Afsluiting van het 800 jarig feest in Rome

Zr. Sara schreef deze brief aan de zusters na de afsluiting van het 800 jarig feest in Rome en de congres dagen die we ervoor hadden in het Angelicum.Maria en Jozef Rome 2

Vorige week hebben we als zusters van het algemeen bestuur samen deelgenomen aan het congres in Rome over de zending van de Orde, als afsluiting van het jubileumjaar. Meer dan 600 personen namen deel aan het intensieve programma van lezingen, workshops en podiumgesprekken, onderbroken door een cultureel aanbod in de middagpauze. De avonden stonden in het teken van een speciale plek: Eucharistieviering in de Santa Sabina, bezoek aan de grote synagoge, een Vesperdienst aan het graf van de H. Catharina van Siena en de zalige Fra Angelico in de Santa Maria sopra Minerva, en als afsluiting de Eucharistieviering met Paus Franciscus in de San Giovanni in Laterano, waar 800 jaar eerder de tweede bul t.g.v. de stichting van de Orde werd ondertekend.

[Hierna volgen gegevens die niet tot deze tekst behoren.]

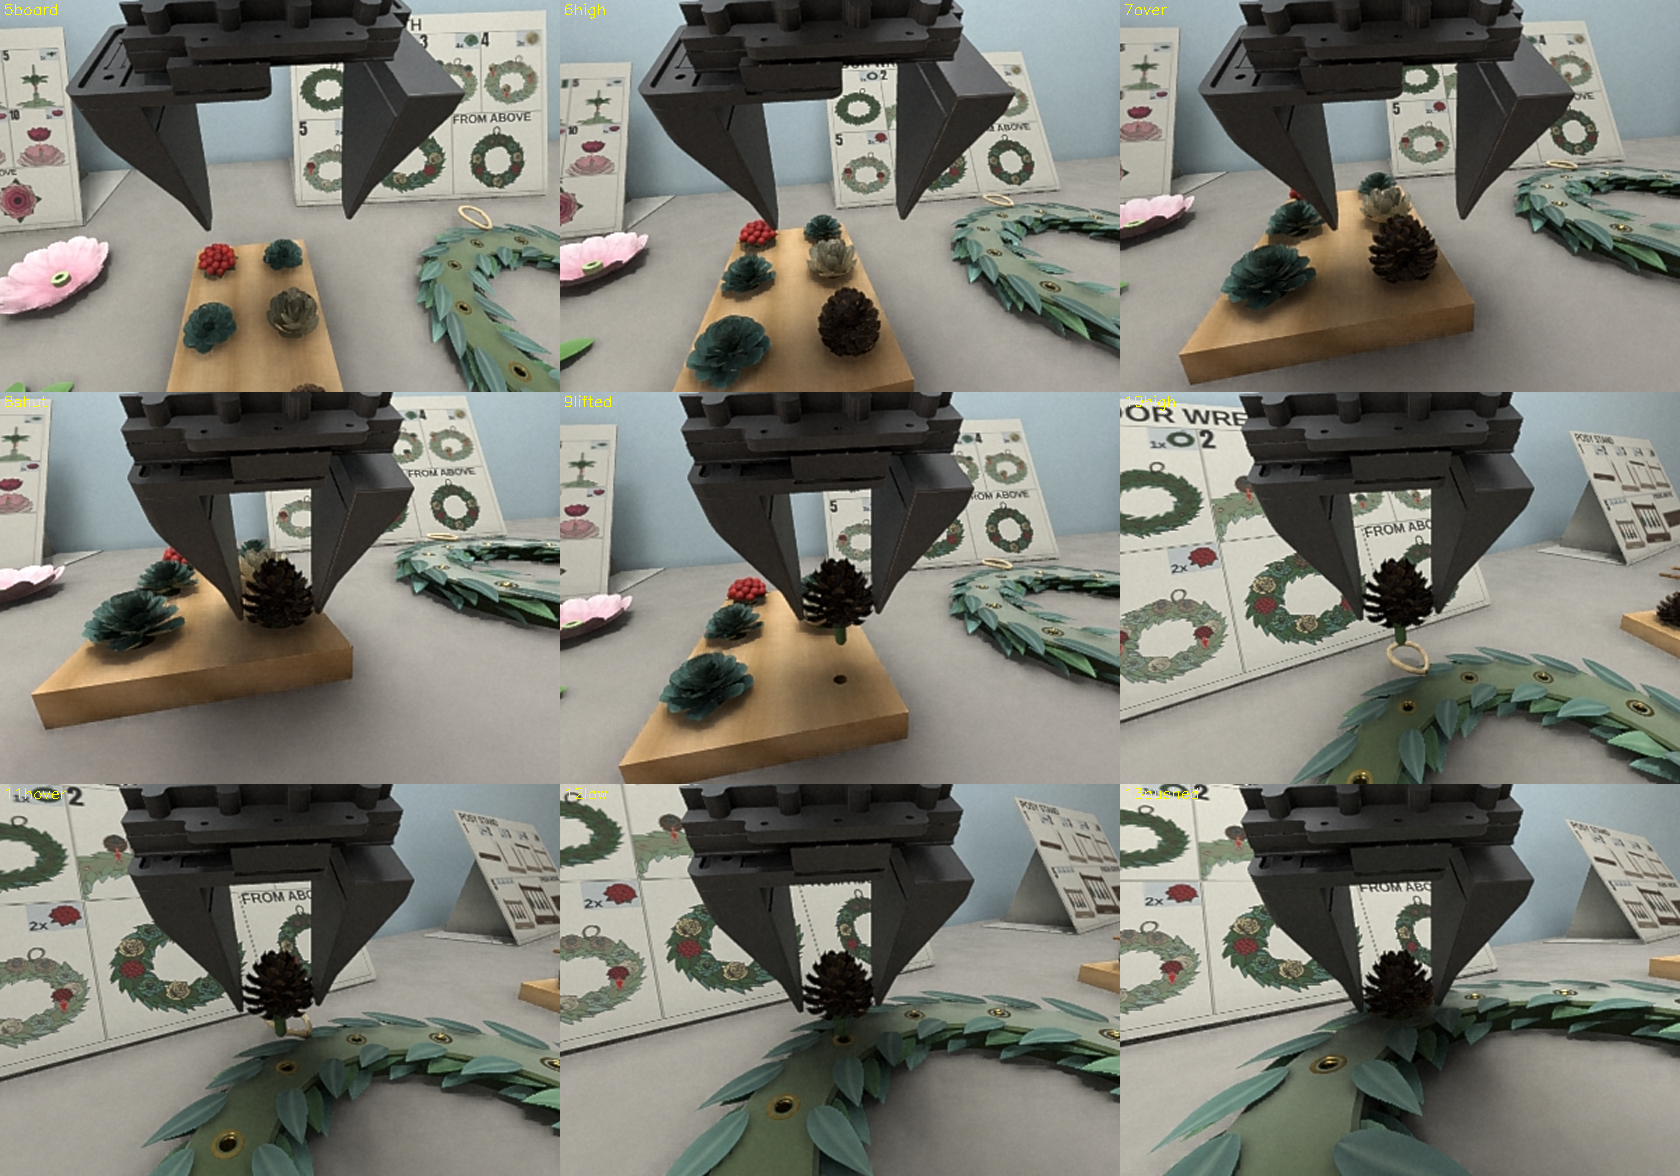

De dagen waren vol impulsen, maar vooral vol menselijke ontmoetingen. En, zoals altijd, horen we de luide roep om hulp vanuit onze kapotte wereld. Zr. Ines, algemeen overste van de dominicanessen van de H. Rozenkrans met zusters in de Gazastrook, Jordanië, Libanon en Syrië vertelde over haar zusters die solidair met hen bij de mensen in Aleppo blijven. We hebben familie in Aleppo…. Aangrijpend was de roep om hulp van de broeder dominicaan, bisschop in Noord-Nigeria, die al het gepraat over interreligieuze dialoog op een gegeven moment gewoon niet meer uithield en zijn nood over de situatie in zijn land en het gevaar van Boko Haram uitschreeuwde.

Zr. Faustina vertelde eveneens over Noord-Nigeria, zr. Luma over Irak. Ook Pakistan werd genoemd, een Chinese medebroeder was er en het was iedereen wel duidelijk dat dit niet de enige plekken in nood waren.

Het deed wel goed om te horen, dat juist deze broeders en zusters zich gesterkt voelen door de internationale solidariteit en bemoedigd huiswaarts keerden.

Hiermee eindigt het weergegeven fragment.